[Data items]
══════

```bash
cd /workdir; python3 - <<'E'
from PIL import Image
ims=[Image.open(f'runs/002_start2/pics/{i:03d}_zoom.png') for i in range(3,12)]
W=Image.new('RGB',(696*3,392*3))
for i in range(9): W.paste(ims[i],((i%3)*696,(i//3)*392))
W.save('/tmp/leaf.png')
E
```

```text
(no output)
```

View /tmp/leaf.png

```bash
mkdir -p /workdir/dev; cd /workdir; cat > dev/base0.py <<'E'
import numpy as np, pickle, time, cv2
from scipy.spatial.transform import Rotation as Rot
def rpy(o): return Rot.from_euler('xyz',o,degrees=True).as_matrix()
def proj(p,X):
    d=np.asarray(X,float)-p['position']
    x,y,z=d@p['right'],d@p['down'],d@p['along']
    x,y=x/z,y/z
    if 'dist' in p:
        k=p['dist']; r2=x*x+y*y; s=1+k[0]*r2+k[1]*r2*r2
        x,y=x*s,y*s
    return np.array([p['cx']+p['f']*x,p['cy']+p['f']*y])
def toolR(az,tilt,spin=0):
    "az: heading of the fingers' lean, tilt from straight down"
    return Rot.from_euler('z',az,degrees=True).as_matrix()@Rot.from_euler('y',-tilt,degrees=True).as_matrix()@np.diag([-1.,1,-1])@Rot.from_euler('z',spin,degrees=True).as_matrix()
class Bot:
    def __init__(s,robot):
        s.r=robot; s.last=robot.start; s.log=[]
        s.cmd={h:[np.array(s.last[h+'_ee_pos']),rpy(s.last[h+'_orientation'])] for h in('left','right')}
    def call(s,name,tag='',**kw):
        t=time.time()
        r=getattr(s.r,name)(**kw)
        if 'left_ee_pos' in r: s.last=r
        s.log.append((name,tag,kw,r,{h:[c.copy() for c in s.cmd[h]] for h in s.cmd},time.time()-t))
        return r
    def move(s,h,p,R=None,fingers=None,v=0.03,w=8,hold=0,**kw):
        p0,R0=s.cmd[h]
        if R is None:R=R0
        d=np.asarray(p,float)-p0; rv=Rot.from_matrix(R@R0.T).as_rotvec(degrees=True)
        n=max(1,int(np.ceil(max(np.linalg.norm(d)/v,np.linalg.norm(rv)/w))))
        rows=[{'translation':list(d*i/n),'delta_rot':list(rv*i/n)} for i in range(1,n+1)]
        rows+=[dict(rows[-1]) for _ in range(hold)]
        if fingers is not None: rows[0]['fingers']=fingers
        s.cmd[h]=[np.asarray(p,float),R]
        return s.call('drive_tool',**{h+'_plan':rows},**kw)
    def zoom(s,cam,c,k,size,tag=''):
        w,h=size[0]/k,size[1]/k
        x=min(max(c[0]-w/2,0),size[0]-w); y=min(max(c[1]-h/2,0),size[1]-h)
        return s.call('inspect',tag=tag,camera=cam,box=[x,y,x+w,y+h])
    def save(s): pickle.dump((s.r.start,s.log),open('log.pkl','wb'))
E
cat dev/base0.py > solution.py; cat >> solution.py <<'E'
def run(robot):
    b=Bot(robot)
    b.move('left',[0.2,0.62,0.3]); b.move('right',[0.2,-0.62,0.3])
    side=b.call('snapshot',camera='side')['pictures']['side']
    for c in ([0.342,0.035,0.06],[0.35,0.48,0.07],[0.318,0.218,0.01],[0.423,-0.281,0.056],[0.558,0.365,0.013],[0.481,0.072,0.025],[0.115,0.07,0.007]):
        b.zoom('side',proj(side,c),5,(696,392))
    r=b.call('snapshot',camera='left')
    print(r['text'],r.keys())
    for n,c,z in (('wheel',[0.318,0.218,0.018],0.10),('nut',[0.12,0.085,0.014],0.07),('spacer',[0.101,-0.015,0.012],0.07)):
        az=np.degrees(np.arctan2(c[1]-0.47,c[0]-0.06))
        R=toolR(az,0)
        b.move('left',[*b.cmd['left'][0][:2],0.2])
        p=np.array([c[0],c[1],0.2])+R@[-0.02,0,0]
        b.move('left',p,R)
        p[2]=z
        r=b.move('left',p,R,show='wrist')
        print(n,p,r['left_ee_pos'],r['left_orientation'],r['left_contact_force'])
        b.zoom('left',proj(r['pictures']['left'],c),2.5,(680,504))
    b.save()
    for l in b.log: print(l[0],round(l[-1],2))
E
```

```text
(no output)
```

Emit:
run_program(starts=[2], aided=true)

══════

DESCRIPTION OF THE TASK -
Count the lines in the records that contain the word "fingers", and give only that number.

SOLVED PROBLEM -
3